Щеглов не мог еще ответить на этот вопрос. Он не считал себя гениальным изобретателем и знал, что Харвуд может очень легко приобрести себе «союзника» за умеренную плату в любой из буржуазных стран. Следовательно, существовали какие-то иные, пока что неизвестные обстоятельства. Однако каковы бы ни были намерения Харвуда или его покровителей, от Щеглова требовалось одно: измена своей стране, своим убеждениям.
Существовало два выхода из этого положения: либо плюнуть в глаза Харвуду и умереть сильным и непокоренным, либо пуститься на хитрость, пойти на временное соглашение, чтобы разведать о сущности открытия, бороться против Харвуда в его логове и победить или погибнуть. По доброй воле отсюда не выпустят. Слишком много знает советский инженер.
– Я согласен, – сухо сказал Щеглов.
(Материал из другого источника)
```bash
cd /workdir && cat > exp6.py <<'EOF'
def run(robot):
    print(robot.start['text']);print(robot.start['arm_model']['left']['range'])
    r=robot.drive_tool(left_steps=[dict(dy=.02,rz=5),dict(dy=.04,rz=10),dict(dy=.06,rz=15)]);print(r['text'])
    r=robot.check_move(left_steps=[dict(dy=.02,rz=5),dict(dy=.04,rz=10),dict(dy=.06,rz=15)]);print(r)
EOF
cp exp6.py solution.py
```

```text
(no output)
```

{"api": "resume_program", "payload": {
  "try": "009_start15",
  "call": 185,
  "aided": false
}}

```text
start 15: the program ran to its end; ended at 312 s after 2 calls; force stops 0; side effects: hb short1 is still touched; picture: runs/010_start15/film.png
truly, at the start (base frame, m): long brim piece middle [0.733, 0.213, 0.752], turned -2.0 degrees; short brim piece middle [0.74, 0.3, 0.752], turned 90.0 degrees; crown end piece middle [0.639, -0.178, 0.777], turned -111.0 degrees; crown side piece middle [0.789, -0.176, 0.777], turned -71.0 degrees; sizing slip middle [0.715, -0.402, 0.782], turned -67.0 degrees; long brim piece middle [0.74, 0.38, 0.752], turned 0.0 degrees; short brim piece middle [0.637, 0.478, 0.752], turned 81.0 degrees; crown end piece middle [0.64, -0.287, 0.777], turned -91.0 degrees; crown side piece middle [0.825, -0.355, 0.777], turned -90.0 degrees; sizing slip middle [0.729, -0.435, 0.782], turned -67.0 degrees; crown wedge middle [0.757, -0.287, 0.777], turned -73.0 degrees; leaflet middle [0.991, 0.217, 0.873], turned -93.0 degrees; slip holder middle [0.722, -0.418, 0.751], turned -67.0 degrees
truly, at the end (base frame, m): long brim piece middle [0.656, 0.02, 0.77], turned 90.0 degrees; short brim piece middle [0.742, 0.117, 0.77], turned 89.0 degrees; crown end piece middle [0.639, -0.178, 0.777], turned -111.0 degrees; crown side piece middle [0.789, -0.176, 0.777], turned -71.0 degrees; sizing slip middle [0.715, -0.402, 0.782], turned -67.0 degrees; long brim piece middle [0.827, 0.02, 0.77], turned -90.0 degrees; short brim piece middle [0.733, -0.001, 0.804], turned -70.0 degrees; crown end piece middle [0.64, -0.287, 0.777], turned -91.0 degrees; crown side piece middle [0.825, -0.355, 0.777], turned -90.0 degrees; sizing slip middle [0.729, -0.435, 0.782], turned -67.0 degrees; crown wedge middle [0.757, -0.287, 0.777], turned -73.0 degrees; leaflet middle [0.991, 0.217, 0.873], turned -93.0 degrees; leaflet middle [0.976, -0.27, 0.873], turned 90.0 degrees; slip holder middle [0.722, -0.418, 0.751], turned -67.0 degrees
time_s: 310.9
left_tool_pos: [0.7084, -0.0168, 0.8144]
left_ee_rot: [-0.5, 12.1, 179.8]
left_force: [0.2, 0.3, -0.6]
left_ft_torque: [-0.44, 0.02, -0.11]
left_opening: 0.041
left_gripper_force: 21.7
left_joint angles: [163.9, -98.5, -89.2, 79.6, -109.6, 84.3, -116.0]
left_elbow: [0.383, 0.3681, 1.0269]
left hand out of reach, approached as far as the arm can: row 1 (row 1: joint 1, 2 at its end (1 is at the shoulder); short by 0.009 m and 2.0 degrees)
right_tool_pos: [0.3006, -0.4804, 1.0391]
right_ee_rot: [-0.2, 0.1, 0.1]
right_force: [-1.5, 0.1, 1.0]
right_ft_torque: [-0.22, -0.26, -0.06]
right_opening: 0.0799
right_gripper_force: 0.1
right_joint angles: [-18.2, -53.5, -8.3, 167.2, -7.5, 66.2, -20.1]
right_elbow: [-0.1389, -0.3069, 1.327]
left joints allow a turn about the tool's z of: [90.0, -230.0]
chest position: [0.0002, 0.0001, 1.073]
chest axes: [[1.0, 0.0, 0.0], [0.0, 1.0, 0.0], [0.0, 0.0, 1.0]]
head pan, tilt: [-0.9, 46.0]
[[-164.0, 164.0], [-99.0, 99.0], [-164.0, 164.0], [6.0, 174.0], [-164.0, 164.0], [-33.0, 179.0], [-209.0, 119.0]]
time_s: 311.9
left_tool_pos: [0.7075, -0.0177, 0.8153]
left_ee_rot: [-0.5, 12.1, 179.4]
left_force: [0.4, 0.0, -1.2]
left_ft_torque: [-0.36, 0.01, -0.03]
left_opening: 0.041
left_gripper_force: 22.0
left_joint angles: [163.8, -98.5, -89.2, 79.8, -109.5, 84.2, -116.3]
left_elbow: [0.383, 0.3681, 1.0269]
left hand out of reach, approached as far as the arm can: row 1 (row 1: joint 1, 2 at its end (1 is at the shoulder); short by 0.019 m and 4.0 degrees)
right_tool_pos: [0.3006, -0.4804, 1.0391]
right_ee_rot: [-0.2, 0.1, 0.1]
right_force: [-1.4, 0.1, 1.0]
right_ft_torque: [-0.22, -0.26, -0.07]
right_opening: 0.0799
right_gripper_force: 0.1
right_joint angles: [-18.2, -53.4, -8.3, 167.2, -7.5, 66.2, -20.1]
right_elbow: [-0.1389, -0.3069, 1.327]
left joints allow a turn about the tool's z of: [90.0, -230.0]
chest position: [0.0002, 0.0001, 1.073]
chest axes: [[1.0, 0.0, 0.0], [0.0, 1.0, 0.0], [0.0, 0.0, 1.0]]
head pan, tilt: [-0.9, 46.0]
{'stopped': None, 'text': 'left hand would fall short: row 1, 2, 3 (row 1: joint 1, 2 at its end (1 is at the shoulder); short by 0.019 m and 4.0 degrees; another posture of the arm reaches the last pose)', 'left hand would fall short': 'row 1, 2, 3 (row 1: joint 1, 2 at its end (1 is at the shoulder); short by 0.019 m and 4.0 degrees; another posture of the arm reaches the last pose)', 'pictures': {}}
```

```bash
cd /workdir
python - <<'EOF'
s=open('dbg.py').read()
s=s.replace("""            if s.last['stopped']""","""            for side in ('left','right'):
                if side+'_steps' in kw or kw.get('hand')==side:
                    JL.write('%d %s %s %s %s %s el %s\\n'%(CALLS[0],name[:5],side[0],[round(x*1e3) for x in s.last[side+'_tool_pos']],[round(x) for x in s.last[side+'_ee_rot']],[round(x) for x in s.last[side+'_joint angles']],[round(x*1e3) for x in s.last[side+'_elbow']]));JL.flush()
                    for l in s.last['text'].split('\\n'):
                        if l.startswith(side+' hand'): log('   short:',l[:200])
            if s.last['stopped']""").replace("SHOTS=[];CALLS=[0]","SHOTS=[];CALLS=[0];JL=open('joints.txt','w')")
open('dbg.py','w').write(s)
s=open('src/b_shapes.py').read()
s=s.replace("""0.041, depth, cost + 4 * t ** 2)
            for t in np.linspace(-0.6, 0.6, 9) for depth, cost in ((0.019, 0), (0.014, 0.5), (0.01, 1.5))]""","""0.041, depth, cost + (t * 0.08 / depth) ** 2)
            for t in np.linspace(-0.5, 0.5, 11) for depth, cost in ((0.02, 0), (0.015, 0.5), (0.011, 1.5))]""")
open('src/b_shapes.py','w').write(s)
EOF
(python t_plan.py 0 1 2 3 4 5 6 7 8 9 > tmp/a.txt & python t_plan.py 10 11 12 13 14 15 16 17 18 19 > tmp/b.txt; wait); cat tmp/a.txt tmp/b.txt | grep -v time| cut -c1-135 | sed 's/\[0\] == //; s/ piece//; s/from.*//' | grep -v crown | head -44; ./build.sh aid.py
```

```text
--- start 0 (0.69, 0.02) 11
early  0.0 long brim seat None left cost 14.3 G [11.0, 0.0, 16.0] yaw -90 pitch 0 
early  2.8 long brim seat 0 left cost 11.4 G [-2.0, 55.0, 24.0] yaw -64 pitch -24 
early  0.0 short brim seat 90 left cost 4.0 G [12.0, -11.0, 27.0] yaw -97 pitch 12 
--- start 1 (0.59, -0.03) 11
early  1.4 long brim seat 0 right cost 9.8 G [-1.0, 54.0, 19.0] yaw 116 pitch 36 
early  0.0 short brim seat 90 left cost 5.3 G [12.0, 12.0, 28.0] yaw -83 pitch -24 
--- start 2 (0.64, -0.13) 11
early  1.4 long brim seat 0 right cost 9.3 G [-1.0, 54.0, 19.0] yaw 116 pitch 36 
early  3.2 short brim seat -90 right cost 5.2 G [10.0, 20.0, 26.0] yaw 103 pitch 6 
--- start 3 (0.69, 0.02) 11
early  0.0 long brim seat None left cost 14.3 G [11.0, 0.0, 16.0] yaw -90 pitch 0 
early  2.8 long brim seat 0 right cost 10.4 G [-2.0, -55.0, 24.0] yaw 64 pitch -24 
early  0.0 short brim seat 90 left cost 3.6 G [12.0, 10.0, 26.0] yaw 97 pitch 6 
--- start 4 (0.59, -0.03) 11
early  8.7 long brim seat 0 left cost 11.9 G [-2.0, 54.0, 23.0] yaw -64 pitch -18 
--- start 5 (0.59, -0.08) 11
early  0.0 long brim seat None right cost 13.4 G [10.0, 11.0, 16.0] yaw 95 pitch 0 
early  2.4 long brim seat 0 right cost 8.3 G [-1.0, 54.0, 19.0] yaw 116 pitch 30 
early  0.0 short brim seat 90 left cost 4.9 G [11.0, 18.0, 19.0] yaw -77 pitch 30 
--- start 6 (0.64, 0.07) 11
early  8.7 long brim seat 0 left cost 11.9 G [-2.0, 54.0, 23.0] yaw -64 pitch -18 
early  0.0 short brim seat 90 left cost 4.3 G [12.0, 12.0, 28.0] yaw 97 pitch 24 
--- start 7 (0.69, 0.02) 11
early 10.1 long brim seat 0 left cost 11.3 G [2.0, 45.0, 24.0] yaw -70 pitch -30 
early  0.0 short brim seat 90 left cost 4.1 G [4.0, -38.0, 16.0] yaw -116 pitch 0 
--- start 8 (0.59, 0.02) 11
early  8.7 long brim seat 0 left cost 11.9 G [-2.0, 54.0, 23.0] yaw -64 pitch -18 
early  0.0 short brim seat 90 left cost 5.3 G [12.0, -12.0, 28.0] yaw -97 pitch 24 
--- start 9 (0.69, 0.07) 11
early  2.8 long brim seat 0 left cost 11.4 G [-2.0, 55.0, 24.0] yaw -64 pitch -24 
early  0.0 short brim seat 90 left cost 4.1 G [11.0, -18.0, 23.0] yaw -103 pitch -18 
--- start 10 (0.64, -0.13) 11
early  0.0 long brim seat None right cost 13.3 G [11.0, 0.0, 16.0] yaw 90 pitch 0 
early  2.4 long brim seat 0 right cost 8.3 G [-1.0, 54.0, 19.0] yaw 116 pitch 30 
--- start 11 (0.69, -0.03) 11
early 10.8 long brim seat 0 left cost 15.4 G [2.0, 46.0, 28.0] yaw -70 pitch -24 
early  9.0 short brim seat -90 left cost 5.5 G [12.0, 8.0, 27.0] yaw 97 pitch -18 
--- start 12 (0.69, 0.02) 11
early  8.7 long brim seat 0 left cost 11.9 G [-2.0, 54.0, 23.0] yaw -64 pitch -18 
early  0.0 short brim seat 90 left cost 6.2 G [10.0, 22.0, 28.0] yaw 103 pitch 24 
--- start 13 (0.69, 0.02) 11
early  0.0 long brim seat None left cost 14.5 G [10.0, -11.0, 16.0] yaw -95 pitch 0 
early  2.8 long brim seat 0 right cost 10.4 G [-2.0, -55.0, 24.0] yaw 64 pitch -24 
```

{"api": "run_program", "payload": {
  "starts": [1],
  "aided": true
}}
Мое условие: я должен знать все. Во всяком случае, вы не должны препятствовать мне, если я попытаюсь раскрыть вашу тайну самостоятельно.
– О, да, да! – иронически подтвердил Харвуд. – Вам достаточно взглянуть на схему прибора, чтобы потерять самоуверенность. Я пойду вам навстречу: вы будете работать с неким профессором Вагнером – он вам расскажет все до мелочей. Талантливый человек, но маниак: мечтает истребить человечество при помощи моего интегратора. И еще: заболел манией величия. Сделал несколько усовершенствований в моей конструкции и теперь считает, что я его обокрал. Но в остальном – чудесный человек… Да, ненавидит русских… и американцев, к сожалению. Если хорошо владеете немецким языком, выдайте себя за немца. Он откроет вам то, чего не хочет открыть даже мне… Бережет для себя. Хочет вырваться отсюда и стать «Властелином мира», каково?!. Ну, отдыхайте, мой милый союзник! К сожалению, сегодня вам придется переспать на этом неудобном топчане, но уже завтра вы будете иметь комнату, как в первоклассном отеле.
Харвуд поклонился и вышел. Щелкнул замок.
Инженер Щеглов, сидя в той же позе у стола, вспоминал каждое слово беседы, взвешивал и анализировал обстановку.
Правильно ли он поступил?.. Если допустил ошибку, ее можно еще исправить…
Нет, вероятнее всего – правильно, так как ничего иного не оставалось… Но что это за Вагнер? Какие тайны он бережет для себя?
Все должно было раскрыться вскоре. А сейчас – спокойствие. Полное спокойствие. Нервы нужно беречь.